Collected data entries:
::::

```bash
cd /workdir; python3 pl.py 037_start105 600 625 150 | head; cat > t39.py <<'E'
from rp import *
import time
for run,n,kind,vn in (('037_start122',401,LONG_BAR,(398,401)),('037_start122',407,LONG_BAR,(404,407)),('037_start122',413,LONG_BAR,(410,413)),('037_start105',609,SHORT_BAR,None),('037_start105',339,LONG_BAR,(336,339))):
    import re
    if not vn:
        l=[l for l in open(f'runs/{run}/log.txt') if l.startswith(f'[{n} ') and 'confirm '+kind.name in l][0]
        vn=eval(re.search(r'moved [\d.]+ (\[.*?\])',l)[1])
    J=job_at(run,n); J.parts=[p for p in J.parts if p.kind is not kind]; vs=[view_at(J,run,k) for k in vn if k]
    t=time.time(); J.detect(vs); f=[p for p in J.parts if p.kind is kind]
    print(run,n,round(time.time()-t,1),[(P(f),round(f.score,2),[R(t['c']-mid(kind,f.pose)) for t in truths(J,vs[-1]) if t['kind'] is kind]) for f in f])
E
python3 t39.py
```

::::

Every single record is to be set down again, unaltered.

```bash
cd /workdir; python3 pl.py 037_start105 600 625 150 | head; cat > t39.py <<'E'
from rp import *
import time
for run,n,kind,vn in (('037_start122',401,LONG_BAR,(398,401)),('037_start122',407,LONG_BAR,(404,407)),('037_start122',413,LONG_BAR,(410,413)),('037_start105',609,SHORT_BAR,None),('037_start105',339,LONG_BAR,(336,339))):
    import re
    if not vn:
        l=[l for l in open(f'runs/{run}/log.txt') if l.startswith(f'[{n} ') and 'confirm '+kind.name in l][0]
        vn=eval(re.search(r'moved [\d.]+ (\[.*?\])',l)[1])
    J=job_at(run,n); J.parts=[p for p in J.parts if p.kind is not kind]; vs=[view_at(J,run,k) for k in vn if k]
    t=time.time(); J.detect(vs); f=[p for p in J.parts if p.kind is kind]
    print(run,n,round(time.time()-t,1),[(P(f),round(f.score,2),[R(t['c']-mid(kind,f.pose)) for t in truths(J,vs[-1]) if t['kind'] is kind]) for f in f])
E
python3 t39.py
```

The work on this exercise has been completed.